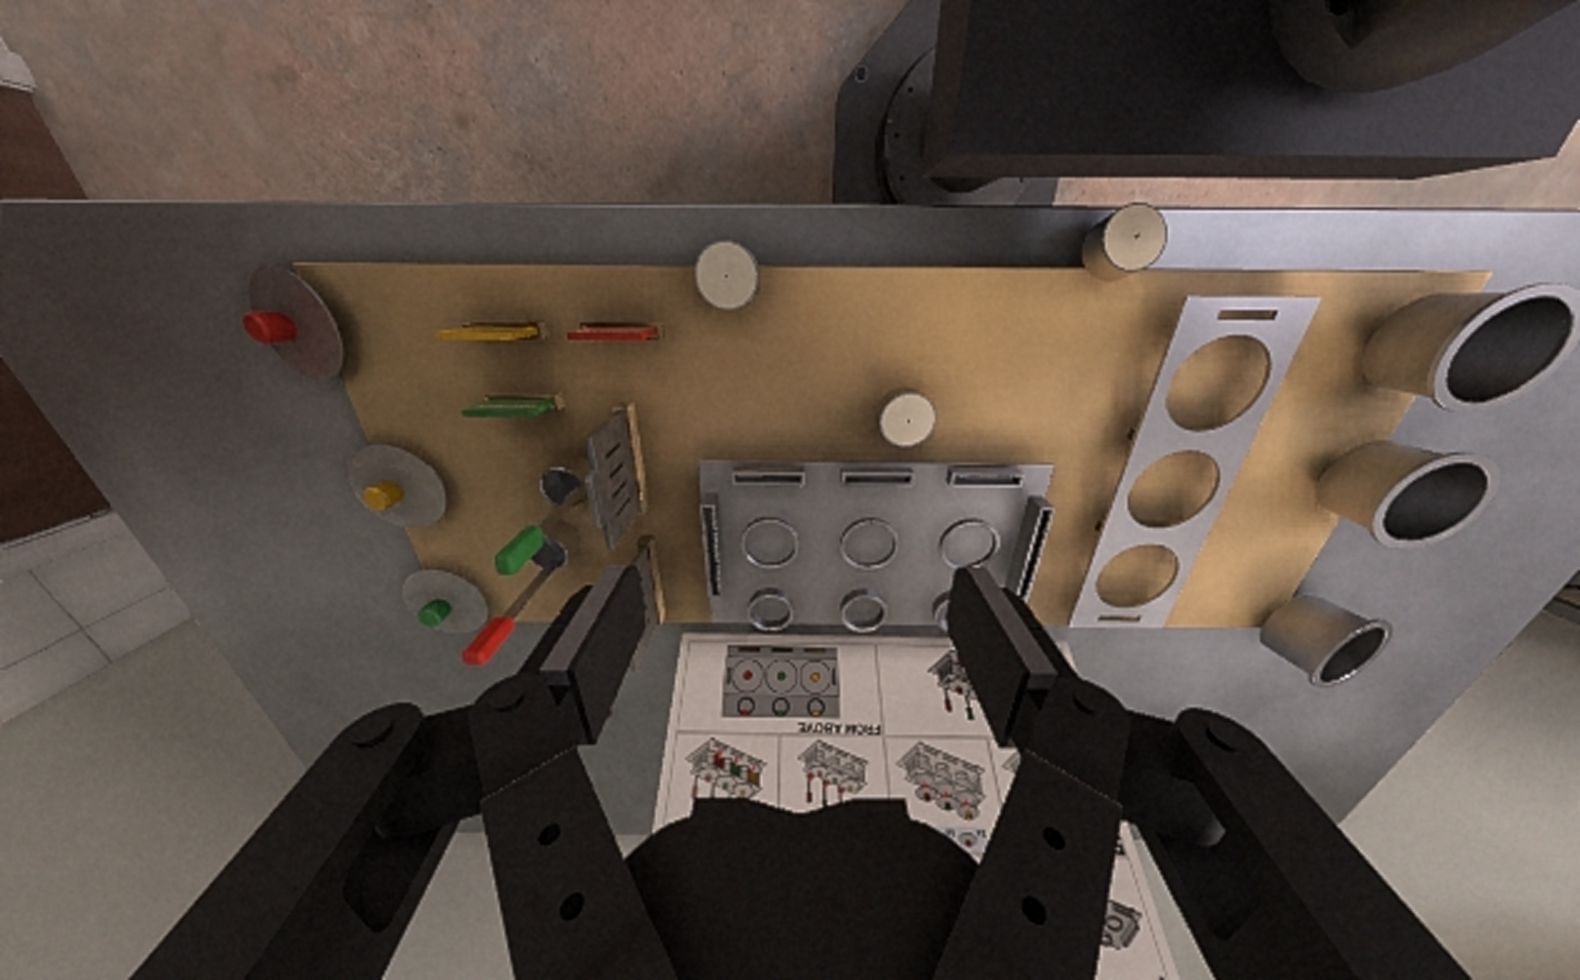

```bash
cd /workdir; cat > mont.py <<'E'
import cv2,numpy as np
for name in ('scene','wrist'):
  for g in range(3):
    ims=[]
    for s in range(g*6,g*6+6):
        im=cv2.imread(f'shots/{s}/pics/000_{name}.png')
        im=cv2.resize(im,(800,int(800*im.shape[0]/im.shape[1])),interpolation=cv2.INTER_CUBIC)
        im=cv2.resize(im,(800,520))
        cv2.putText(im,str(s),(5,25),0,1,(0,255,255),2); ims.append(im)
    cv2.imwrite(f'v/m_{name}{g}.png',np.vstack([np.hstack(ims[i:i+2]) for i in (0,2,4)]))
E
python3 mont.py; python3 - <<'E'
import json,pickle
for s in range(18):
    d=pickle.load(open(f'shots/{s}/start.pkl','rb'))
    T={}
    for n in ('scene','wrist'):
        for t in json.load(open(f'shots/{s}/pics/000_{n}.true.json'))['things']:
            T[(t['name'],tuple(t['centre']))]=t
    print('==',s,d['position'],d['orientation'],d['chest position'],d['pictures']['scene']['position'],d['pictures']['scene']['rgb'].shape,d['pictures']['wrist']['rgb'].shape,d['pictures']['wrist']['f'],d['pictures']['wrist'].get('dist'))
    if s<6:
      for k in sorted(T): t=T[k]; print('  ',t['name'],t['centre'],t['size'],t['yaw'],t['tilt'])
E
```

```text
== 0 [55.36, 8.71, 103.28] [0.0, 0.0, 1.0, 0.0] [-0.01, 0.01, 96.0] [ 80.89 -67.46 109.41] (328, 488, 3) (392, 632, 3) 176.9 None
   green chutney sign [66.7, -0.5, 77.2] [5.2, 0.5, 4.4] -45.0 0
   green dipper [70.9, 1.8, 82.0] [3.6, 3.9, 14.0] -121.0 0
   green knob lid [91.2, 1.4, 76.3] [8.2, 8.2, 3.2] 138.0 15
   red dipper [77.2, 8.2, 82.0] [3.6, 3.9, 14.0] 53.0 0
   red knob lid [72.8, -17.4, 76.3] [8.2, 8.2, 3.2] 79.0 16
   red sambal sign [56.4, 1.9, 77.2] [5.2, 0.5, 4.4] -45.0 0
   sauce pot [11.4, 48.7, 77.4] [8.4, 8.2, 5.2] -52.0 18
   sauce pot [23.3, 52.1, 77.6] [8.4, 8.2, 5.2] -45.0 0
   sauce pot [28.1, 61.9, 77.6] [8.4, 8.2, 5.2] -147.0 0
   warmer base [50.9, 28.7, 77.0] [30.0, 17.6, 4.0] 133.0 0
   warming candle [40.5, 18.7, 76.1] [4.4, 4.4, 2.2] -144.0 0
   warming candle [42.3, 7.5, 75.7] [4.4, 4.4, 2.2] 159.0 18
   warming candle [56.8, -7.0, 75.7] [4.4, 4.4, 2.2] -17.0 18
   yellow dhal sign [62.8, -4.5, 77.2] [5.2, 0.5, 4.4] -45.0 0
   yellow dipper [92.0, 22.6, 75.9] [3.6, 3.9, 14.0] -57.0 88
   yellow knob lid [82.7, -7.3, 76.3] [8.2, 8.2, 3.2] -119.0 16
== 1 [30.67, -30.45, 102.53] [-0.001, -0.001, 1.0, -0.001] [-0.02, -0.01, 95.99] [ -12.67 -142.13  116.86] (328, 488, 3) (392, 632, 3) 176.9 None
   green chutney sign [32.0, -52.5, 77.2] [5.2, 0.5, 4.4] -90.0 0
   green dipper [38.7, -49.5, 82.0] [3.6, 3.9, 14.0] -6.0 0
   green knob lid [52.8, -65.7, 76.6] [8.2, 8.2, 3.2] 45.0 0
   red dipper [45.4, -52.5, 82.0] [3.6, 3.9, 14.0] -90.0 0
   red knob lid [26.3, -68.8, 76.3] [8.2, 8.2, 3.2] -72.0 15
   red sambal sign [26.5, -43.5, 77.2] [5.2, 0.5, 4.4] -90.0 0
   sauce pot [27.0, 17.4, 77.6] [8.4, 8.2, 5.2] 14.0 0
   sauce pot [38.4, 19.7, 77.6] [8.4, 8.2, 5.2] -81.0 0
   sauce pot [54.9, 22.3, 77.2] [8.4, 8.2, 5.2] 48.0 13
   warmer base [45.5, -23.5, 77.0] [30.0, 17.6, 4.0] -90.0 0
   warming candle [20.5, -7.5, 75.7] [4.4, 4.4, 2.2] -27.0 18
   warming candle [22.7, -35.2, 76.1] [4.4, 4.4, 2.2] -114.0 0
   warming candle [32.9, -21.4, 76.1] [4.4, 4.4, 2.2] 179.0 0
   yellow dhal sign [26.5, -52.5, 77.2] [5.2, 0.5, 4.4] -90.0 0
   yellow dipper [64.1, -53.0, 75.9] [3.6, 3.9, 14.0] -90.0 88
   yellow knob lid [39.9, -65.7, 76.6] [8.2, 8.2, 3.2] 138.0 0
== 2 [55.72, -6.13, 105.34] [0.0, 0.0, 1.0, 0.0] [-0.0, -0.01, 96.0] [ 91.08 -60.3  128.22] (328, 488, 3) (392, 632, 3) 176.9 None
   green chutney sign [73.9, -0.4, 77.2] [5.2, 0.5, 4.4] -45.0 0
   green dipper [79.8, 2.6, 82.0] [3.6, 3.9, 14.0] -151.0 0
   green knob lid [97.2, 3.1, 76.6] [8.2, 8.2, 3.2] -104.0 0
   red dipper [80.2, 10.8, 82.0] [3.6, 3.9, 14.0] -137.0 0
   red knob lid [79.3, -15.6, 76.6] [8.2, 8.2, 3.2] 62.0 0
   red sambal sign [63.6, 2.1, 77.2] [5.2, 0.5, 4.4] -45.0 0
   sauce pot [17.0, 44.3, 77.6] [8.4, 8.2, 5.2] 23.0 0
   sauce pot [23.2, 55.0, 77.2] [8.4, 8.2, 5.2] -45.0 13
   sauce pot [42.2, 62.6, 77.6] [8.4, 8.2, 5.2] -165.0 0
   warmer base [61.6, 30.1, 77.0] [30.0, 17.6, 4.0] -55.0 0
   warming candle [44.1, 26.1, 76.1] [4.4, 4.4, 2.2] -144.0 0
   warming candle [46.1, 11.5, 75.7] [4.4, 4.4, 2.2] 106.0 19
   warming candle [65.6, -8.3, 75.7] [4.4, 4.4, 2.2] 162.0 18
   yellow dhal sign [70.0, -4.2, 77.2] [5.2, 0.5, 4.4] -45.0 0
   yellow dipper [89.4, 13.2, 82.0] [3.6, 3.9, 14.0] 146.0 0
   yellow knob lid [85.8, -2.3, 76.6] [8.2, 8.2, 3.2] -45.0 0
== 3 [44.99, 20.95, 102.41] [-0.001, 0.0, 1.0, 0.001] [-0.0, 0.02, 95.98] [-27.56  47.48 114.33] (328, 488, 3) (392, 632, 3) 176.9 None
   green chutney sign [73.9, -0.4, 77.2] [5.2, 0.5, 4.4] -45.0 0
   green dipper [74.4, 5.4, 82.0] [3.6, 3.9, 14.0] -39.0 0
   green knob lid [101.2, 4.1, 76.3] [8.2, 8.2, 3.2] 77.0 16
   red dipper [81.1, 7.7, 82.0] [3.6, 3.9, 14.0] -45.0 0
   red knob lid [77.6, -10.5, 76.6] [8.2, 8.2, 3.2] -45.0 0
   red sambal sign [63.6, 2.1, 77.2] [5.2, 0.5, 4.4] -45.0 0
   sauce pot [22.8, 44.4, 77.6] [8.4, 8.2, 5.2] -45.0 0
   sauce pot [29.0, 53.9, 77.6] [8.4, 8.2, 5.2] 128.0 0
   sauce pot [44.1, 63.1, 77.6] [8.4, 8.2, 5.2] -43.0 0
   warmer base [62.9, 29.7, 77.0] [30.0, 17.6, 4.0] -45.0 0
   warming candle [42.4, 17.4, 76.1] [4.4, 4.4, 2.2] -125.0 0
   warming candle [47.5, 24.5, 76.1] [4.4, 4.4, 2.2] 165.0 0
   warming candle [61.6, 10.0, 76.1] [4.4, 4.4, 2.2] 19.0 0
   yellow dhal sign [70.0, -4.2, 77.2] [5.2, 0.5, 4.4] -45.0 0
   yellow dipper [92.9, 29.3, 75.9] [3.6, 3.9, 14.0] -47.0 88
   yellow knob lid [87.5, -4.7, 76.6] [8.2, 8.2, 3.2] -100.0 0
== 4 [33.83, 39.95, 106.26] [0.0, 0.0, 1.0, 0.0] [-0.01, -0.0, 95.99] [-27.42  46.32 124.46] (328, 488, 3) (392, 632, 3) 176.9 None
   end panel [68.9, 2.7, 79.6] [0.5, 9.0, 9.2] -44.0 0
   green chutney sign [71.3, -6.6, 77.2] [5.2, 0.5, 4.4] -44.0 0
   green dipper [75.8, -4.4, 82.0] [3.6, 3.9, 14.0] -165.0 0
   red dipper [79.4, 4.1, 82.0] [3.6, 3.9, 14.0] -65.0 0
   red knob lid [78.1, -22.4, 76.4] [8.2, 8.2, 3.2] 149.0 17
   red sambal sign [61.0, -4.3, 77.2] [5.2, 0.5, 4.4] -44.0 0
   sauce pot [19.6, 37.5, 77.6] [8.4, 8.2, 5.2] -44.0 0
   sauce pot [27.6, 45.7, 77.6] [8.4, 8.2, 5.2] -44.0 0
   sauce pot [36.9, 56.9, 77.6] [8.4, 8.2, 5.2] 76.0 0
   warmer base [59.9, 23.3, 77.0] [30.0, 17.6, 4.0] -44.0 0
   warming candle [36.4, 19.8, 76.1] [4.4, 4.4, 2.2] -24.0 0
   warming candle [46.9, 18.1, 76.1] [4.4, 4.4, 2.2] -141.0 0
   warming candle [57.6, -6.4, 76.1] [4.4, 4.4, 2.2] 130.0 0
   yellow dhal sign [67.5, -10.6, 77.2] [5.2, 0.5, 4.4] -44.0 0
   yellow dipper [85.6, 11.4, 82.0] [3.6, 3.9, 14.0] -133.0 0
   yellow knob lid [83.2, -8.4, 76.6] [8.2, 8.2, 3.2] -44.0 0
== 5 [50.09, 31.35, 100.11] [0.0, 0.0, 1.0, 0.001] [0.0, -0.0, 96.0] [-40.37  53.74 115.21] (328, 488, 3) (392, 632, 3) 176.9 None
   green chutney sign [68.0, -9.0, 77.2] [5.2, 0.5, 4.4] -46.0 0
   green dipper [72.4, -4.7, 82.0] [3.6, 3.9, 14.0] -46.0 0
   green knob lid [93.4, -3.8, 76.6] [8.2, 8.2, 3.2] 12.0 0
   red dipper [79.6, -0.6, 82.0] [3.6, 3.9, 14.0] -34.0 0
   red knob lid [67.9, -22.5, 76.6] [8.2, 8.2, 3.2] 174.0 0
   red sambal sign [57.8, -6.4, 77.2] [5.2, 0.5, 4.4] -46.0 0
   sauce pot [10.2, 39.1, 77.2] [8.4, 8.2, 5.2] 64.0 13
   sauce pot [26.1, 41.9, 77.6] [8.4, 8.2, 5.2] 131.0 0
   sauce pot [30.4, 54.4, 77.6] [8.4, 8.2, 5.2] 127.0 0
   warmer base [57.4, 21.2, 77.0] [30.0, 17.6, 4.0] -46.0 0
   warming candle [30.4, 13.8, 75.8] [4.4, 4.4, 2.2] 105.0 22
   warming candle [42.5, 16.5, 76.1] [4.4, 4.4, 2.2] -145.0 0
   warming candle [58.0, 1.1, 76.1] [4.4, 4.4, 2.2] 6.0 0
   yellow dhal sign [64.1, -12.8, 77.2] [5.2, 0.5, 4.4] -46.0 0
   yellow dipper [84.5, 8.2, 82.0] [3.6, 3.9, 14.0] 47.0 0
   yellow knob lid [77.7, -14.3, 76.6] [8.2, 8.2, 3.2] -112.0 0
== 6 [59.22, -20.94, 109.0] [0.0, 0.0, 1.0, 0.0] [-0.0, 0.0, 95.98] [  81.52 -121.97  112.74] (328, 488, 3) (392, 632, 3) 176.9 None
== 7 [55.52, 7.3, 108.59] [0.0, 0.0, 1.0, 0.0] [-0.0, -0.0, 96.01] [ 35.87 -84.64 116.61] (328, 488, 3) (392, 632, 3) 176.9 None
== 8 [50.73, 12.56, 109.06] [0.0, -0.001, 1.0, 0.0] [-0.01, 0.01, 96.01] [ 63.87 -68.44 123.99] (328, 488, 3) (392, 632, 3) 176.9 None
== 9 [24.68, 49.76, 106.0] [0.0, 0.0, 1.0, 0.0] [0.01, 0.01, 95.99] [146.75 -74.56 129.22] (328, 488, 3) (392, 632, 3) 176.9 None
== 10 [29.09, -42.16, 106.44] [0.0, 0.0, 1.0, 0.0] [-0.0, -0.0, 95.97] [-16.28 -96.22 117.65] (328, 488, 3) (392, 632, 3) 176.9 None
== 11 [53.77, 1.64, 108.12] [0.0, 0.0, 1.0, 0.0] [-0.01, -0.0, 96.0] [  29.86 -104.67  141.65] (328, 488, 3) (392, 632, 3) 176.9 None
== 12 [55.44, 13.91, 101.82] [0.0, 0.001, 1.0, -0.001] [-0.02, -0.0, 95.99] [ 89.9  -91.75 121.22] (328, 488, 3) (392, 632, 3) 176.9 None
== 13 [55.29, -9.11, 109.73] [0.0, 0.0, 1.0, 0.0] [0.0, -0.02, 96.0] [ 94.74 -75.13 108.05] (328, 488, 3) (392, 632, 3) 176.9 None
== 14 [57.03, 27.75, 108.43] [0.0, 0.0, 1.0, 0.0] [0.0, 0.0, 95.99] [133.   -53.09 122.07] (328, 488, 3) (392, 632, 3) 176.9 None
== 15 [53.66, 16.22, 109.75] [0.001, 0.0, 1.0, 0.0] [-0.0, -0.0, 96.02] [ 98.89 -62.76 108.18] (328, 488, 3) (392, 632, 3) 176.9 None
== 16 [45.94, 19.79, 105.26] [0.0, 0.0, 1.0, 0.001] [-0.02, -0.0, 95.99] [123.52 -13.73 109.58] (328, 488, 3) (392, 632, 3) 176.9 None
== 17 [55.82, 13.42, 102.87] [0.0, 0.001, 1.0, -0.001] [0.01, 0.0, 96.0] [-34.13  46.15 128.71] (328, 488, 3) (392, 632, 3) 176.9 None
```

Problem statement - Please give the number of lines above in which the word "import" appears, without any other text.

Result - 2